Once upon a dinner service, I was in the midst of explaining saltimbocca to a guest, when the head chef's voice came bellowing out of the bowels of the kitchen. "Nice work, genius. I'd get more value out of you as sixty kilos of mince than as a sous chef!" Stoicism was not his strong point and while the food he served was delicious, diners were regularly subjected to his theatrics, which occasionally turned into a front-of-house floorshow, provided we'd all been too busy to keep count of his vodka shots.

Melbourne's Vue de Monde was one of the first restaurants to introduce me to dining as adventure. Six years ago, I wrote that eating there had cemented my curiosity about food and my desire to step outside of my culinary comfort zone. VDM is the lovechild of the dining room and the circus, with all the promise of a formal meal service punctuated by moments of wonder and spectacle. And with a kitchen that is set up like a stage, lit up and imposing on the dining room, guests may marvel at chefs who juggle, tame wily sauces and traverse a tightrope of logistics, never breaking a sweat or resorting to Wyborowa-fuelled tirades (not during service, anyway).

Having been subjected to my rapturous blathering about The Culinary Temple over the years, an old friend of mine, newly arrived from New Zealand, suggested we pay VDM a visit. He didn't exactly have to twist my arm, as I always look forward to an opportunity to see what new dishes the kitchen has come up with (I didn't always feel so comfortable at VDM; the first time I visited, the opulence of the entrance hall alone made me feel small and unimportant – I was waiting for the maitre d' to address me in a manner similar to that which Homer Simpson is greeted with when he attempts to visit a swanky bar: "Good evening, sir. Would you please leave without a fuss right now?").

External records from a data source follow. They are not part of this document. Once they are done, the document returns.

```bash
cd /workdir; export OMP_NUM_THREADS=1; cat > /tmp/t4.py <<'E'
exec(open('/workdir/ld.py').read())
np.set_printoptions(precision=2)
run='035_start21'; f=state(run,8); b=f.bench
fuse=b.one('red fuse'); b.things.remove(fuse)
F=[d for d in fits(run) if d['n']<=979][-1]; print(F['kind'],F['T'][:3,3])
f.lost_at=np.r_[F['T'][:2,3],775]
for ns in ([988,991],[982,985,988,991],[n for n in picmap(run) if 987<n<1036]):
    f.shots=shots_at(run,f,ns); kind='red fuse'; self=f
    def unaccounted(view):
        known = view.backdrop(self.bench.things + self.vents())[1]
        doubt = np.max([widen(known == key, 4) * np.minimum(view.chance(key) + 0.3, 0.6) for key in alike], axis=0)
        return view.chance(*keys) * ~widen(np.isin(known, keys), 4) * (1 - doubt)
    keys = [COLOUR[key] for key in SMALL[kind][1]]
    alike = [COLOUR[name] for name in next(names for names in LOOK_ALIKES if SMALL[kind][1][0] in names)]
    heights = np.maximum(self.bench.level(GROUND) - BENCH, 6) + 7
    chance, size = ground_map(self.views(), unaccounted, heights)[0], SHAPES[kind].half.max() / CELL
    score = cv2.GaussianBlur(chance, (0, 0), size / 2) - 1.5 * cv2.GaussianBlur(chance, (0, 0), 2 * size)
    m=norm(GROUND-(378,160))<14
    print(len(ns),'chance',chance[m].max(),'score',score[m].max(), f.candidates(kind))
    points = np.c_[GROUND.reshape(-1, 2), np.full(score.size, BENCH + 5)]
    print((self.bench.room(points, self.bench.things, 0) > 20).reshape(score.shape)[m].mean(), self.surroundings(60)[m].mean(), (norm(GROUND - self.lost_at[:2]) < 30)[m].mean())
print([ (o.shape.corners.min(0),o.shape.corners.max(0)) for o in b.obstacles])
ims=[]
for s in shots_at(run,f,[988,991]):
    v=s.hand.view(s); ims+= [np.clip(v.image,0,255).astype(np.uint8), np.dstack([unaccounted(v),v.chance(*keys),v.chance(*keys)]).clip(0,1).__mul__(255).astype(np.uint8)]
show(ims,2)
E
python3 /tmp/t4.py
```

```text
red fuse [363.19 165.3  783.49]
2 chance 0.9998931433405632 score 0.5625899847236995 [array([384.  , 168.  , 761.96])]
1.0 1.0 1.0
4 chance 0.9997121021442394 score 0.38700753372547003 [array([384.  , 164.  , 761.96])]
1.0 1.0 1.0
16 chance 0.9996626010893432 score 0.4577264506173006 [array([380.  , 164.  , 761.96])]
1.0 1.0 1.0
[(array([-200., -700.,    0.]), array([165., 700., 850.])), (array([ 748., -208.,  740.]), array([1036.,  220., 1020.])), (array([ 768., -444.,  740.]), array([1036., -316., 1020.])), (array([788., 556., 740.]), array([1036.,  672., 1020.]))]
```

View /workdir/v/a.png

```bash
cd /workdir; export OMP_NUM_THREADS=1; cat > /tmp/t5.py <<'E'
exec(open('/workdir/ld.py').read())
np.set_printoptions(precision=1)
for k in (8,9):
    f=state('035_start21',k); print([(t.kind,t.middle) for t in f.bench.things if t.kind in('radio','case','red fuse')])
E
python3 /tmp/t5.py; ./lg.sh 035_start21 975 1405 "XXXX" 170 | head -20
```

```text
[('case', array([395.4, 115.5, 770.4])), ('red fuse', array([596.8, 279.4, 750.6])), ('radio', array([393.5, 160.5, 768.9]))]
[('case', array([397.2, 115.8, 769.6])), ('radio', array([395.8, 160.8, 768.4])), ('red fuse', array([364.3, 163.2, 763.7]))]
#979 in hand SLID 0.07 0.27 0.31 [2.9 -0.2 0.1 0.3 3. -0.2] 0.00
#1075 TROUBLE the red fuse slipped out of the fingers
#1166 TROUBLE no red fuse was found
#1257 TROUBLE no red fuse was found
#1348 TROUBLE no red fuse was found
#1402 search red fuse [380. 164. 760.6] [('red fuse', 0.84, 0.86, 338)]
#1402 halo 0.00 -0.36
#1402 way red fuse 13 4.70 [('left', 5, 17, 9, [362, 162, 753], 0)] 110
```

Show plate w/ Campari & soda

Fancy handmade chips with fancily dolloped dip

The amuse bouche ("mouth amusement") of smoked eel arrived in style atop a slab of rock. Encased in a thin shell of white chocolate and topped with black caviar, this taster was equal parts oily, smoky and creamy, with touches of sweetness and saltiness. Consider my palate primed.

Amuse bouche: Smoked eel w/ white chocolate and caviar

Our first course of whiting salad with summer vegetables, apple and roe is delicately crunchy and refreshing. The dish was also emblematic for me of VDM's shift even further away from French techniques and towards a more Japanese approach (as seen in Kaiseki meals, which I will rave about another time).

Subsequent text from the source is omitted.